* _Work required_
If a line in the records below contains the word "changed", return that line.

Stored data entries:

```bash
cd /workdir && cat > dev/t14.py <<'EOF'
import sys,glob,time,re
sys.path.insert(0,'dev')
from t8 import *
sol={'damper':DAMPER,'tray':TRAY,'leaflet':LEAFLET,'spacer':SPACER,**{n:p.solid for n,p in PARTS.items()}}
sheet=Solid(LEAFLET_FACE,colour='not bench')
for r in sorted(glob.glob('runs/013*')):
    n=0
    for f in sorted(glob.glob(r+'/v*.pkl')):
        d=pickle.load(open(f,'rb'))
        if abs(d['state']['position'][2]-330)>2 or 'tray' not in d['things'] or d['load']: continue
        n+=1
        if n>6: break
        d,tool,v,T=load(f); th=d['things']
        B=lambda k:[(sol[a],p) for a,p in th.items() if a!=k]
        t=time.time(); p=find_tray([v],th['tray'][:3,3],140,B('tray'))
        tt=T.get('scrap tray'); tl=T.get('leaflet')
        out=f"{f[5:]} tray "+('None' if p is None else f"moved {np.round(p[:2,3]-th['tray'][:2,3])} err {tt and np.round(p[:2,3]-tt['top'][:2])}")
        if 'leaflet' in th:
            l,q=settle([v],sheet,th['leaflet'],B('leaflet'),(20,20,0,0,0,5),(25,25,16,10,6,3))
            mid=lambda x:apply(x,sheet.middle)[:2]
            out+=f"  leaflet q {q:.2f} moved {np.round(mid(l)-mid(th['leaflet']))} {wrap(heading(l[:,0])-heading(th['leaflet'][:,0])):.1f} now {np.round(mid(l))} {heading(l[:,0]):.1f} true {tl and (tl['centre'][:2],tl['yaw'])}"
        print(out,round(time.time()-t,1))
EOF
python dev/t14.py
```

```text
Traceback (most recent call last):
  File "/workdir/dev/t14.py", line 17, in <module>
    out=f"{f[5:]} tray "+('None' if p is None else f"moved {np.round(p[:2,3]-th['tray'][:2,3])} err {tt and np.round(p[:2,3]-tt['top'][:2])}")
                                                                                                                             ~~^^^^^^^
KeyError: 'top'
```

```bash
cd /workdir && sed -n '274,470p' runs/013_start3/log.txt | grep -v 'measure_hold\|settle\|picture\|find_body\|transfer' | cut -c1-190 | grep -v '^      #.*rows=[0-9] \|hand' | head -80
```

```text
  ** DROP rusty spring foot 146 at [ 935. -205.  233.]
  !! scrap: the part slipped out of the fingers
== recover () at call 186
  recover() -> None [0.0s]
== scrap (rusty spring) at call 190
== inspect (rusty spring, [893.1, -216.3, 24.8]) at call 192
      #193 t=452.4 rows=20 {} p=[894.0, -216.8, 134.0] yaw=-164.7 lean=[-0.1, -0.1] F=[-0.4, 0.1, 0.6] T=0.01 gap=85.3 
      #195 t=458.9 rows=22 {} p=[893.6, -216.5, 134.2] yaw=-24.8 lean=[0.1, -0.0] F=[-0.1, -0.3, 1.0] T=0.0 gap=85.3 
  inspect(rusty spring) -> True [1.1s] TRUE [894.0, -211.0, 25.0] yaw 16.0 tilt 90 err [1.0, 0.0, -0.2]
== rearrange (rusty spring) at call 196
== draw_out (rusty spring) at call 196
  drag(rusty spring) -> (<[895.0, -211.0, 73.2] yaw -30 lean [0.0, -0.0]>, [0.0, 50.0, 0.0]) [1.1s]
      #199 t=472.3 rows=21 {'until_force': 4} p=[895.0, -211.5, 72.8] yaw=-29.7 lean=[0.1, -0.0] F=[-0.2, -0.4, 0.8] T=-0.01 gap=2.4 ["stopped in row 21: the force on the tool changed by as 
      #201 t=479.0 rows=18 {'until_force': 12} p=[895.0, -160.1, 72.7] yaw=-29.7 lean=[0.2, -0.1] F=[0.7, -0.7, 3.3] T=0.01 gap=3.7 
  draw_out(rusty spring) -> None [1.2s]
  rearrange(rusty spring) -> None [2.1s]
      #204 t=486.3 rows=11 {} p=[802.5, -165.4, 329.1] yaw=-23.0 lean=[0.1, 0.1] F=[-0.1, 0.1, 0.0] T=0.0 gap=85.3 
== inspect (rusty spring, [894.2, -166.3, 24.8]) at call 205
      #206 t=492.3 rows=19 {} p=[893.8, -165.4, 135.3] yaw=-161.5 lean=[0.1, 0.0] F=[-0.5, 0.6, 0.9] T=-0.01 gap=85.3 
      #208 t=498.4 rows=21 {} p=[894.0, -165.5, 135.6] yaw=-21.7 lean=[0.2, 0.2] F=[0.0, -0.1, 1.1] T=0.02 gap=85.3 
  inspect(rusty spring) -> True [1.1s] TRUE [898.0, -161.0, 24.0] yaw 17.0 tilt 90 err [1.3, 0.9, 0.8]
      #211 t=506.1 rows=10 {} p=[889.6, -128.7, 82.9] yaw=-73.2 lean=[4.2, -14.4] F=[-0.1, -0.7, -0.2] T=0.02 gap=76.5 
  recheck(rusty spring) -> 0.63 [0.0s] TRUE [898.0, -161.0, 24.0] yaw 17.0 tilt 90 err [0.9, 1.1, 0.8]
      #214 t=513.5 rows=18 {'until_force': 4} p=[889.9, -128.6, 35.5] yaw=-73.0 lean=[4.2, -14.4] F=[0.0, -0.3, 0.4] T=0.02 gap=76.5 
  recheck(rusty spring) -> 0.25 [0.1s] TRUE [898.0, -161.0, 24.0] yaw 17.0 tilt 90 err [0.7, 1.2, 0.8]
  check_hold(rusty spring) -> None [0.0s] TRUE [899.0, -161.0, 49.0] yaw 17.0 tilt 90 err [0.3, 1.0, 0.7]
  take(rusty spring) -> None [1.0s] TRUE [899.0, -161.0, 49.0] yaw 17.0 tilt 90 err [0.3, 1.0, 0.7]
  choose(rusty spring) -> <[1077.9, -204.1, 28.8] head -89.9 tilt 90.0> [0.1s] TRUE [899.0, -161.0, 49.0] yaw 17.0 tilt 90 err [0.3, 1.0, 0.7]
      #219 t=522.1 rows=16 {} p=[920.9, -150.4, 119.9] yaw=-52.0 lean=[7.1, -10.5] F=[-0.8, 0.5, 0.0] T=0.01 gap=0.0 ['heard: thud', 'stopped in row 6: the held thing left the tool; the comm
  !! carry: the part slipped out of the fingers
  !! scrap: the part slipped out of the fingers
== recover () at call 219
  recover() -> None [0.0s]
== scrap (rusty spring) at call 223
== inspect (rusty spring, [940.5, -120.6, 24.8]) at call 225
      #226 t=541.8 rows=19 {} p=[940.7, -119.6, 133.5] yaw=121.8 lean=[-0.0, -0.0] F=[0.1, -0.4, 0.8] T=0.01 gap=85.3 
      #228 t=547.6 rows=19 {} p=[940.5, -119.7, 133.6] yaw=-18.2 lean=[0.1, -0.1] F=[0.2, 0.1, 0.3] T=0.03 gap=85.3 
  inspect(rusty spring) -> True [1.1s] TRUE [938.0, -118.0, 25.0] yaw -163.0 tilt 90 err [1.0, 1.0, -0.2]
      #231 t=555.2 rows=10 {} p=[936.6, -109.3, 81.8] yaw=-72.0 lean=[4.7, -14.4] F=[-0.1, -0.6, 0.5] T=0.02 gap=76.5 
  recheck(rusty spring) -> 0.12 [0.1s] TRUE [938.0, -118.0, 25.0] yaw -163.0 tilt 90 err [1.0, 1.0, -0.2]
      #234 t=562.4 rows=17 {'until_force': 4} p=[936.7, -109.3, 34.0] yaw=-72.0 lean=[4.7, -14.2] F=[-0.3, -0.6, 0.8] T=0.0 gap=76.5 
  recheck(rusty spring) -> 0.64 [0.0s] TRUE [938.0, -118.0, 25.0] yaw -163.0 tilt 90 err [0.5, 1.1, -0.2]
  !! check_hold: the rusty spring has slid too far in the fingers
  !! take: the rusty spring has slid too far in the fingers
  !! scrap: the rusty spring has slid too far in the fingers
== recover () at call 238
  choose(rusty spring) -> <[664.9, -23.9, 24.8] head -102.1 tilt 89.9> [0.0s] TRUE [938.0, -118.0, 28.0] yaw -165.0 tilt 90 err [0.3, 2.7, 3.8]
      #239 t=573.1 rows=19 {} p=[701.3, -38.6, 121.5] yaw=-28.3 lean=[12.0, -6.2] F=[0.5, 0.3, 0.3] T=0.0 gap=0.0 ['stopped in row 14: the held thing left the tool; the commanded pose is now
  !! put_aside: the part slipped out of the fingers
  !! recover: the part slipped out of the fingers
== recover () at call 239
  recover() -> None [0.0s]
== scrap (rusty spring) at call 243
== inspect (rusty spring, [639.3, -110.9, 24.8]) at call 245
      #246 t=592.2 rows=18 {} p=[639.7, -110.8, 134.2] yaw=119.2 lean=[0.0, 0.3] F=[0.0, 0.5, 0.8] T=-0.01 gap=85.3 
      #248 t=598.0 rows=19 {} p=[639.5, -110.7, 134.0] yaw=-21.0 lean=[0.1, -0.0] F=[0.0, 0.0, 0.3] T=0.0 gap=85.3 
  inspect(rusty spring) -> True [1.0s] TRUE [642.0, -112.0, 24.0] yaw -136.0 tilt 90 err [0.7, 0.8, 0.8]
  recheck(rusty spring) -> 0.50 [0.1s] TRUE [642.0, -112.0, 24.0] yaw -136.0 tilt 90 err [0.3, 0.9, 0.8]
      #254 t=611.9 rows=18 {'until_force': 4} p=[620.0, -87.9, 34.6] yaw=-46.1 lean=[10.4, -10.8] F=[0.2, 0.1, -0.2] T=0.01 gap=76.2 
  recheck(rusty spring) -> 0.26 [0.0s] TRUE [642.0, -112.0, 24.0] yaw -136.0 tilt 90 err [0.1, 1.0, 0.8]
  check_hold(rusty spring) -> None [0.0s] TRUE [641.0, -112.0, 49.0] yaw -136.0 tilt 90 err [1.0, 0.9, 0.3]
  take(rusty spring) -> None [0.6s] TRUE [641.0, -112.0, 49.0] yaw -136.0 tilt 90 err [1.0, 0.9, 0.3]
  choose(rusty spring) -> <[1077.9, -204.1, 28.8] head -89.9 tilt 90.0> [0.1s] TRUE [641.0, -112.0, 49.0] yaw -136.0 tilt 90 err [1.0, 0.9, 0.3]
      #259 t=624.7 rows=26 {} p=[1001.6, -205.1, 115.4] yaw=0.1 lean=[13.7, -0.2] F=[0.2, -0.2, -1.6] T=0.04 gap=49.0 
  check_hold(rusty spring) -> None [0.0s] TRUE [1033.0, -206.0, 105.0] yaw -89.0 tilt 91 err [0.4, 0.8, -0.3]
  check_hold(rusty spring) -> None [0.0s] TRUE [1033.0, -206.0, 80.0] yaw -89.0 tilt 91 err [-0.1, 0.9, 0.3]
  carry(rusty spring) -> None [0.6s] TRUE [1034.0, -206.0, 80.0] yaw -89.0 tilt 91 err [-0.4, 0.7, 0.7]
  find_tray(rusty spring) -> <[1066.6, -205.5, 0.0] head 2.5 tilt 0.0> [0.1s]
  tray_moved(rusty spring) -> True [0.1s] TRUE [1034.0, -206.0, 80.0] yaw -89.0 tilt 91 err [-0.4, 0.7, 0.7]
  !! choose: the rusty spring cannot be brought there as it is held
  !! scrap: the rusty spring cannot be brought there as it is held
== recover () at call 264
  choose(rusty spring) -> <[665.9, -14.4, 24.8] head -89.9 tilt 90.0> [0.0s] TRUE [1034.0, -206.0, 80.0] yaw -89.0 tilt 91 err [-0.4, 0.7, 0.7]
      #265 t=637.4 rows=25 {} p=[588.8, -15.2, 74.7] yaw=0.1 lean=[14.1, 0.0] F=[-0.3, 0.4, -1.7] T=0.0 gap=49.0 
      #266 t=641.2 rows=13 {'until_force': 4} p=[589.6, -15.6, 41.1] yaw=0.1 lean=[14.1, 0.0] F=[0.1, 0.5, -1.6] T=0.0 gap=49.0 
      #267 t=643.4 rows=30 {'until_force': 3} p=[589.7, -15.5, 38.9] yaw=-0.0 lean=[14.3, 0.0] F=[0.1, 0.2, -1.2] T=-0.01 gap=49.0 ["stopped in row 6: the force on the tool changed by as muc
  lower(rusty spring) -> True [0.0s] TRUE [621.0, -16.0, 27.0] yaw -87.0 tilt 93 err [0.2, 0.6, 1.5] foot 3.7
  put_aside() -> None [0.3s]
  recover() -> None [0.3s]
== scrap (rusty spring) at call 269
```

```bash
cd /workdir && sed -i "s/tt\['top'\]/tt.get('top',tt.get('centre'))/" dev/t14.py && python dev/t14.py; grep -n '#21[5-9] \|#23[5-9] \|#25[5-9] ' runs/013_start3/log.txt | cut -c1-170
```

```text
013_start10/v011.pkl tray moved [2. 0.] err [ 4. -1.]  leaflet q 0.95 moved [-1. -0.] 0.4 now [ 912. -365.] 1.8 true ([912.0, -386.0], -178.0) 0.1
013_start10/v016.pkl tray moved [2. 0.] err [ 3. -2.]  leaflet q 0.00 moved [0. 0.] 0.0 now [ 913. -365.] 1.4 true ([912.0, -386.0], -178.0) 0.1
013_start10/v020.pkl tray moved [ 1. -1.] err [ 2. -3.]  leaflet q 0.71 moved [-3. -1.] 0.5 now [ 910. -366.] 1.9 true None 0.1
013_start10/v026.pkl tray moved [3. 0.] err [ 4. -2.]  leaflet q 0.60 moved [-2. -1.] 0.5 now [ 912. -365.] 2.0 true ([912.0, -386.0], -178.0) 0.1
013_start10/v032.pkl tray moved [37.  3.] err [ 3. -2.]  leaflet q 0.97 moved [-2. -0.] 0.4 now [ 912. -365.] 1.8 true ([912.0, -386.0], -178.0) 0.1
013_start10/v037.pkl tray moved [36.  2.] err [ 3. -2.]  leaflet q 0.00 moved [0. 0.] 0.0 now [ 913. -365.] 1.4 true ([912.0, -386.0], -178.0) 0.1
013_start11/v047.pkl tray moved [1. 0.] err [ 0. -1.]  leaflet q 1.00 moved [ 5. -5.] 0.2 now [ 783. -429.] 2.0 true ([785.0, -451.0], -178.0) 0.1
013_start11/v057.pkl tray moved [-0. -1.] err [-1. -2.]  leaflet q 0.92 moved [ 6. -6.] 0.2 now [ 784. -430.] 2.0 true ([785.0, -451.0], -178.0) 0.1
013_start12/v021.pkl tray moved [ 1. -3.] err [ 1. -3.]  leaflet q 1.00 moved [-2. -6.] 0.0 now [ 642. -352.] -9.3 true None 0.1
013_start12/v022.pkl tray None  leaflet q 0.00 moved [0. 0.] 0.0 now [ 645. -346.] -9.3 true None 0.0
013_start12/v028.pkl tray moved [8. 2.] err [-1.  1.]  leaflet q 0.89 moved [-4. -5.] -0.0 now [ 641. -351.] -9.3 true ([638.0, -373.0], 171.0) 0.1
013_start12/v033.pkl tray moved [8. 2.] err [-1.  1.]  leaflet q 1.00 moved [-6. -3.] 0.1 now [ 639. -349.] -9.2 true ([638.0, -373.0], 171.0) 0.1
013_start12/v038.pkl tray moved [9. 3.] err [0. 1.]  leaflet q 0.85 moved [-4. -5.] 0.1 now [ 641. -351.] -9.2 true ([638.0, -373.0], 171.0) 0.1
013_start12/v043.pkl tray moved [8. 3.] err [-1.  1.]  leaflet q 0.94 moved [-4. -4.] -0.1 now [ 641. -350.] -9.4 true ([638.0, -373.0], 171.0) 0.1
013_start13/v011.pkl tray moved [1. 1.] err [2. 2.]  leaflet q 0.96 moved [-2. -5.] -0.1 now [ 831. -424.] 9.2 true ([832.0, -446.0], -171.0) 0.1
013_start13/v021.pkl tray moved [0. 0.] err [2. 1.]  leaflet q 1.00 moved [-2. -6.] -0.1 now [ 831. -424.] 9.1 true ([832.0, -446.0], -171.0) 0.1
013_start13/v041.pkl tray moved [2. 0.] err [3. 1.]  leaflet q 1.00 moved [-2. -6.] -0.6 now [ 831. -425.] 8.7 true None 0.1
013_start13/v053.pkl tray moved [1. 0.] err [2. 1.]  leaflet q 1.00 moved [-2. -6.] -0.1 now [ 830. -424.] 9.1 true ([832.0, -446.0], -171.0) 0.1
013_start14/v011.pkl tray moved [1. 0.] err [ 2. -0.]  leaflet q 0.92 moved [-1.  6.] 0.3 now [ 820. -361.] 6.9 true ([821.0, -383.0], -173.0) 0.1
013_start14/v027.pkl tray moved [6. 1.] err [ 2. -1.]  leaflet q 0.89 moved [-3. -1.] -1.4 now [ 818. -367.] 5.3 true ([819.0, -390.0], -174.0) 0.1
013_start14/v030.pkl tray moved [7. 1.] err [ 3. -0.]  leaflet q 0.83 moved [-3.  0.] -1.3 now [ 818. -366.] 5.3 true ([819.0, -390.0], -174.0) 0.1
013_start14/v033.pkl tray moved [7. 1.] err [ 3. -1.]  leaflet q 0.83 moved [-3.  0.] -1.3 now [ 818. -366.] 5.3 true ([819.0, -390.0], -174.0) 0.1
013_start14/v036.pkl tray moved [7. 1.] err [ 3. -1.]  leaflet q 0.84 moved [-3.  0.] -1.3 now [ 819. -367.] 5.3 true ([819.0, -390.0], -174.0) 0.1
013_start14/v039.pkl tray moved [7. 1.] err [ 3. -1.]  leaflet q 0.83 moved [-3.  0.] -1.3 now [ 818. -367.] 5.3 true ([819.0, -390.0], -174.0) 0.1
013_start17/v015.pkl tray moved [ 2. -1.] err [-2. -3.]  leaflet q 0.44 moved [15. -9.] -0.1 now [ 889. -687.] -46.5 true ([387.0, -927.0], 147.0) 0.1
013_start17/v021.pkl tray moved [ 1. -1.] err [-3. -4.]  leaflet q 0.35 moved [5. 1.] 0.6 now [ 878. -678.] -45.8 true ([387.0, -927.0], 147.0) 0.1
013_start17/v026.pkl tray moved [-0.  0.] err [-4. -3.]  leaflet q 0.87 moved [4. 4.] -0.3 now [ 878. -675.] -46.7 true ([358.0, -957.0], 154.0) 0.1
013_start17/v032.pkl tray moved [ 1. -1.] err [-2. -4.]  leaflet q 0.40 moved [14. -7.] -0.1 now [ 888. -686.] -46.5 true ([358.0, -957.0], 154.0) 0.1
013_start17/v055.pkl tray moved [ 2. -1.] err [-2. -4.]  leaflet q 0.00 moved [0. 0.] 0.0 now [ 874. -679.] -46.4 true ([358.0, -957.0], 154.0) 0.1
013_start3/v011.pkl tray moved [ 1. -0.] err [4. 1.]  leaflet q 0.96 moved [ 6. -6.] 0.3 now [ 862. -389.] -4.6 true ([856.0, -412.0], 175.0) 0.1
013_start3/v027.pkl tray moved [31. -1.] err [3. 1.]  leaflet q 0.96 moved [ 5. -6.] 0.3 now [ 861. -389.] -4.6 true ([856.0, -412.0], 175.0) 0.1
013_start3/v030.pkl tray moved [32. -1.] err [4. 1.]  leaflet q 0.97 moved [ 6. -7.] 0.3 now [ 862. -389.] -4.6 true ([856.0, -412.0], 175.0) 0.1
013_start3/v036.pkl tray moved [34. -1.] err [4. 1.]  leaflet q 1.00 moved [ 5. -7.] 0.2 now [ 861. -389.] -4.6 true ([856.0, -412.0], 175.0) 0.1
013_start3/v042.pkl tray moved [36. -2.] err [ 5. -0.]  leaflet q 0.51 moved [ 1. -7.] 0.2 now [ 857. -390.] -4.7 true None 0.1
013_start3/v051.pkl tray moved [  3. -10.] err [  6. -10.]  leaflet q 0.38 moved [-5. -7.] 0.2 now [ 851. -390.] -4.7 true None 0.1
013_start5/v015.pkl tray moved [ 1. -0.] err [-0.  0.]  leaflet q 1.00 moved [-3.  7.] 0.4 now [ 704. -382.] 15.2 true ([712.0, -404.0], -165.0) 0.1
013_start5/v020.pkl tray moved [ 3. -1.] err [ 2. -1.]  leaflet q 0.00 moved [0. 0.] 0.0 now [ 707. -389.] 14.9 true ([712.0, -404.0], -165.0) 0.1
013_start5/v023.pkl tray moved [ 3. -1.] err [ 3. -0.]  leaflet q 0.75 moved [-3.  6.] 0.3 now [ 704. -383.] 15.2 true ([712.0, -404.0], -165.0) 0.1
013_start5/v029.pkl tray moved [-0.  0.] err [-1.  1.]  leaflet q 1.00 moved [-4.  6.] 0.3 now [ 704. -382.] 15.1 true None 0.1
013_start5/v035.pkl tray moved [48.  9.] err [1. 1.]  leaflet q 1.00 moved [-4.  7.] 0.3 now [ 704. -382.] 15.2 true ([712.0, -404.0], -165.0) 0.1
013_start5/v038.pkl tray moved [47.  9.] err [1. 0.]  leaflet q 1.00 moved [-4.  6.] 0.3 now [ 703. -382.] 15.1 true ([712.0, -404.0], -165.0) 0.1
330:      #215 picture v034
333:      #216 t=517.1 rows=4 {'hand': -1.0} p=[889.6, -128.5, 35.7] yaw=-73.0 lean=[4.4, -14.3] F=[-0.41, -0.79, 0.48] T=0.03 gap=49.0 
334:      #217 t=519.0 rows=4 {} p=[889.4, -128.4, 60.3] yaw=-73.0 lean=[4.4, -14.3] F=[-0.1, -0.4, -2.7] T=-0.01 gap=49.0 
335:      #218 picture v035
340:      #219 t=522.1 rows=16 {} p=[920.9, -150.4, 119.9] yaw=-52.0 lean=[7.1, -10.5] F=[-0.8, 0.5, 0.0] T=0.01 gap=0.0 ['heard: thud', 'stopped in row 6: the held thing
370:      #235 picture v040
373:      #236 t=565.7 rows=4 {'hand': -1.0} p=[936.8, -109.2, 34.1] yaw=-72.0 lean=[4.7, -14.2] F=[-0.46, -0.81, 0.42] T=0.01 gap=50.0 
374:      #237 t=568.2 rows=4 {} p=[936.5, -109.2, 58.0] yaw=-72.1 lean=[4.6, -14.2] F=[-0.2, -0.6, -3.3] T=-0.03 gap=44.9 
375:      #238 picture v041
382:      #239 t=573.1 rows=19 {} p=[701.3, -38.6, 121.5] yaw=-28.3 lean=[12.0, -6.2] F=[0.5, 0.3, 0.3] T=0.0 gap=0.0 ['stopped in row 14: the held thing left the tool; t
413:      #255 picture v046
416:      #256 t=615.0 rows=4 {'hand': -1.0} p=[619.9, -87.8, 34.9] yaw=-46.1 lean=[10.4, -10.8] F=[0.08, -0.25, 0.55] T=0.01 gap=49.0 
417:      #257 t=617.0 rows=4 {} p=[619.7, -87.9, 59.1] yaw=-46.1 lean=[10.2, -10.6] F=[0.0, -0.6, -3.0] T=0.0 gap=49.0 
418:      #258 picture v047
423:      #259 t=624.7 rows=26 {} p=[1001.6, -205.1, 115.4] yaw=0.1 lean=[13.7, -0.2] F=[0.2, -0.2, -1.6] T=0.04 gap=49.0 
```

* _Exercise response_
      #199 t=472.3 rows=21 {'until_force': 4} p=[895.0, -211.5, 72.8] yaw=-29.7 lean=[0.1, -0.0] F=[-0.2, -0.4, 0.8] T=-0.01 gap=2.4 ["stopped in row 21: the force on the tool changed by as 
      #267 t=643.4 rows=30 {'until_force': 3} p=[589.7, -15.5, 38.9] yaw=-0.0 lean=[14.3, 0.0] F=[0.1, 0.2, -1.2] T=-0.01 gap=49.0 ["stopped in row 6: the force on the tool changed by as muc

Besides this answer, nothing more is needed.